Suppose the functions $F(x)$ and $G(x)$ satisfying $$F(x)=f(x)-\frac{1}{f(x)}$$ $$G(x)=f(x)+\frac{1}{f(x)}$$ such that $F'(x)=(G\circ G)(x)$, with initial condition $f(\frac{\pi}{4})=1$ is given. Find $f(x)$.
I have attempted $F(x)+G(x)=2f(x)$, and try to relate functions $F(x)$ and $G(x)$, but stuck in the composite function $(G\circ G)(x)$. Taking integration for $F'(x)$ and $(G\circ G)(x)$ on both sides with respect to $x$ or $F(x)$ do not help that much. Any clue?
On
Here is a very unfinished attempt, but the last differential equation in $G$ may (or may not) be helpful. Here, I put my trust on the OP's interpretation that $G^2(x)$ means $(G\circ G)(x)$.
Note that $$(G\circ G)(x)=F'(x)=\left(1+\frac{1}{\big(f(x)\big)^2}\right)\,f'(x)=G(x)\,\frac{f'(x)}{f(x)}\,.$$ We then have $$\frac{f'(x)}{f(x)}=\frac{(G\circ G)(x)}{G(x)}\,.$$ Similarly, observe that $$G'(x)=\left(1-\frac{1}{\big(f(x)\big)^2}\right)\,f'(x)=F(x)\,\frac{f'(x)}{f(x)}=F(x)\,\left(\frac{(G\circ G)(x)}{G(x)}\right)\,.$$ Therefore, $$F(x)=\frac{G(x)\,G'(x)}{(G\circ G)(x)}\,.$$ Taking derivative, we get $$(G\circ G)(x)=F'(x)=\frac{\big(G'(x)\big)^2+G(x)\,G''(x)}{(G\circ G)(x)}-\frac{G(x)\,G'(x)}{\big((G\circ G)(x)\big)^2}\,G'\big(G(x)\big)\,G'(x)\,.$$ Consequently, $$(G\circ G)(x)\,\big(G'(x)\big)^2+(G\circ G)(x)\,G(x)\,G''(x)=G(x)\,\big(G'(x)\big)^2\,G'\big(G(x)\big)+\big((G\circ G)(x)\big)^3\,,$$ with $G\left(\dfrac{\pi}{4}\right)=2$ and $G'\left(\dfrac{\pi}{4}\right)=0$. Well, this looks hopeless.
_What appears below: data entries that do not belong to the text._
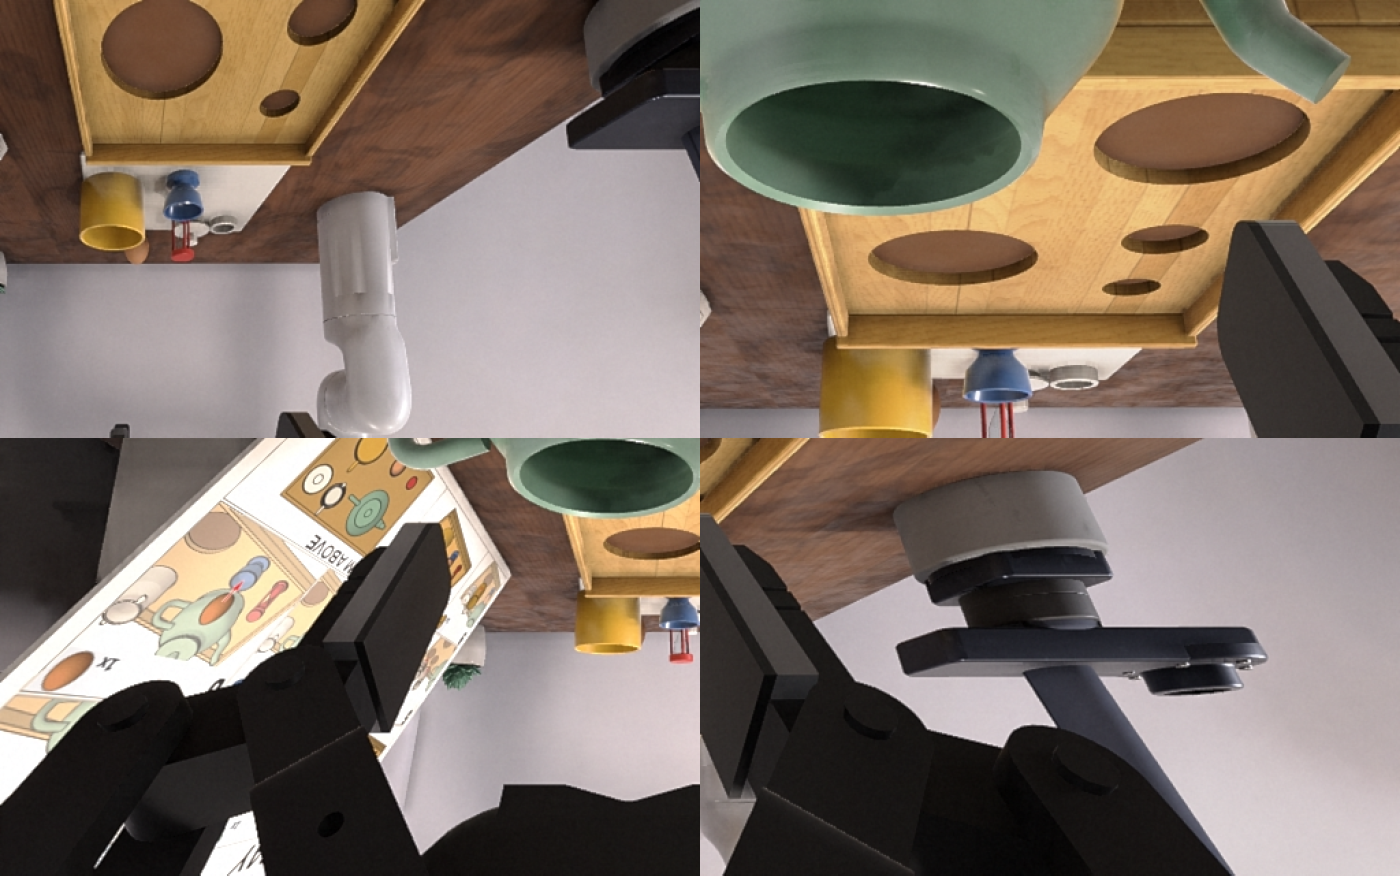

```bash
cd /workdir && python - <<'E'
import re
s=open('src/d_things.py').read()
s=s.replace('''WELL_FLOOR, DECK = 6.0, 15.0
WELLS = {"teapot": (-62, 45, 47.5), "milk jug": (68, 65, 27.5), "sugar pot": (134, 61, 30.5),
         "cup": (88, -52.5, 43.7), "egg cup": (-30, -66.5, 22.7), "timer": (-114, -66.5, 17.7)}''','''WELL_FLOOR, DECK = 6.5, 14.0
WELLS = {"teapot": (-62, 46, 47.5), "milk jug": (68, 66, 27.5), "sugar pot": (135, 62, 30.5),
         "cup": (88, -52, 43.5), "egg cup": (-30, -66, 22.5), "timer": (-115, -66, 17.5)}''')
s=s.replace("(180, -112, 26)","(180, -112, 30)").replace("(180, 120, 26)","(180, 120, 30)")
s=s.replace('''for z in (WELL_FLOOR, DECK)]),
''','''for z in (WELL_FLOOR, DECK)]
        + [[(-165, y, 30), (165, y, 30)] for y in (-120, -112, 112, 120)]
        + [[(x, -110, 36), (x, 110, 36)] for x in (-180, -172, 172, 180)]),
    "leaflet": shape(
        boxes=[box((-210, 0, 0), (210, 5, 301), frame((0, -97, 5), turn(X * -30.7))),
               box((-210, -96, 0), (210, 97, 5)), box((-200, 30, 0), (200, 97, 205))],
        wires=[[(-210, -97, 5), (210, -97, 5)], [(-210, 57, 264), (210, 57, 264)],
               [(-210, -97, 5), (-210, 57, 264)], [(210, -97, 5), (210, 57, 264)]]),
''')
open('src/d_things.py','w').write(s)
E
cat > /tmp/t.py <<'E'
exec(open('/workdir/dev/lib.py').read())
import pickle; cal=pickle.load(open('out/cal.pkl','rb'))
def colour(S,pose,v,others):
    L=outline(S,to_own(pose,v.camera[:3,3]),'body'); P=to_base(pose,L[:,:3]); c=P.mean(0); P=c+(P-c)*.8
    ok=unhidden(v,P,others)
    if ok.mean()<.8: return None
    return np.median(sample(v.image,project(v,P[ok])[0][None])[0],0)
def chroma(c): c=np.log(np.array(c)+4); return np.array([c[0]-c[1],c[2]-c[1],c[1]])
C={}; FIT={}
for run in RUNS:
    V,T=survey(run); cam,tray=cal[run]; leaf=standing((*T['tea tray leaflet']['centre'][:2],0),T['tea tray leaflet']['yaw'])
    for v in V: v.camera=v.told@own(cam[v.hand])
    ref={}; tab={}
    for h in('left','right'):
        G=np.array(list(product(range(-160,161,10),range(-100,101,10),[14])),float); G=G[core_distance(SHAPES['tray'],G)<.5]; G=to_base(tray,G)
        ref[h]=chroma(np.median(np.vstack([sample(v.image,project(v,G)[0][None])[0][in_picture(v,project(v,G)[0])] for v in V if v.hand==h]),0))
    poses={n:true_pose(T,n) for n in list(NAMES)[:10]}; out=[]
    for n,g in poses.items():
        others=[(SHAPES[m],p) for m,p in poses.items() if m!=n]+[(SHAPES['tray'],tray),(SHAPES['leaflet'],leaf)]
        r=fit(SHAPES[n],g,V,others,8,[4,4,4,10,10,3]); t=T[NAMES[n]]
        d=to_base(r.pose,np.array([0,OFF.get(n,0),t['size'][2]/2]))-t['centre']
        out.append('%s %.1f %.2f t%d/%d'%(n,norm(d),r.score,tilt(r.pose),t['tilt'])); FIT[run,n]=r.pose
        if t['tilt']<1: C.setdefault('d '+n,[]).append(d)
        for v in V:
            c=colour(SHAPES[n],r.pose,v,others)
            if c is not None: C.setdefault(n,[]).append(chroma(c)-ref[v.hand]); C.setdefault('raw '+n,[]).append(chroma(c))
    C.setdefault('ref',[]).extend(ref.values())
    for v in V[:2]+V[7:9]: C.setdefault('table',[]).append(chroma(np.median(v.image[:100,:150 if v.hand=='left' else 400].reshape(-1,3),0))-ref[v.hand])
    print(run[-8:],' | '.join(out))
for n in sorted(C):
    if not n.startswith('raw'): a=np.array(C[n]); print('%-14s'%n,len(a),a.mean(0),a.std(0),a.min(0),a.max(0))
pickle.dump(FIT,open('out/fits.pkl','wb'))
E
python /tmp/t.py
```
Assuming $G^2(x)=(G(x))^2,$ that is, ordinary multiplication, which was the original question's notation, we have that \begin{align*} F'&=f'-\frac{-f'}{f^2}=\frac{f'(1+f^2)}{f^2}, \; \text{and} \\ G^2&=f^2+2+\frac{1}{f^2}. \end{align*} Then $$\frac{f'(1+f^2)}{f^2}=f^2+2+\frac{1}{f^2},$$ or $$f'(1+f^2)=f^4+2f^2+1=(1+f^2)^2;$$ and therefore $$f'=1+f^2,$$ which is separable.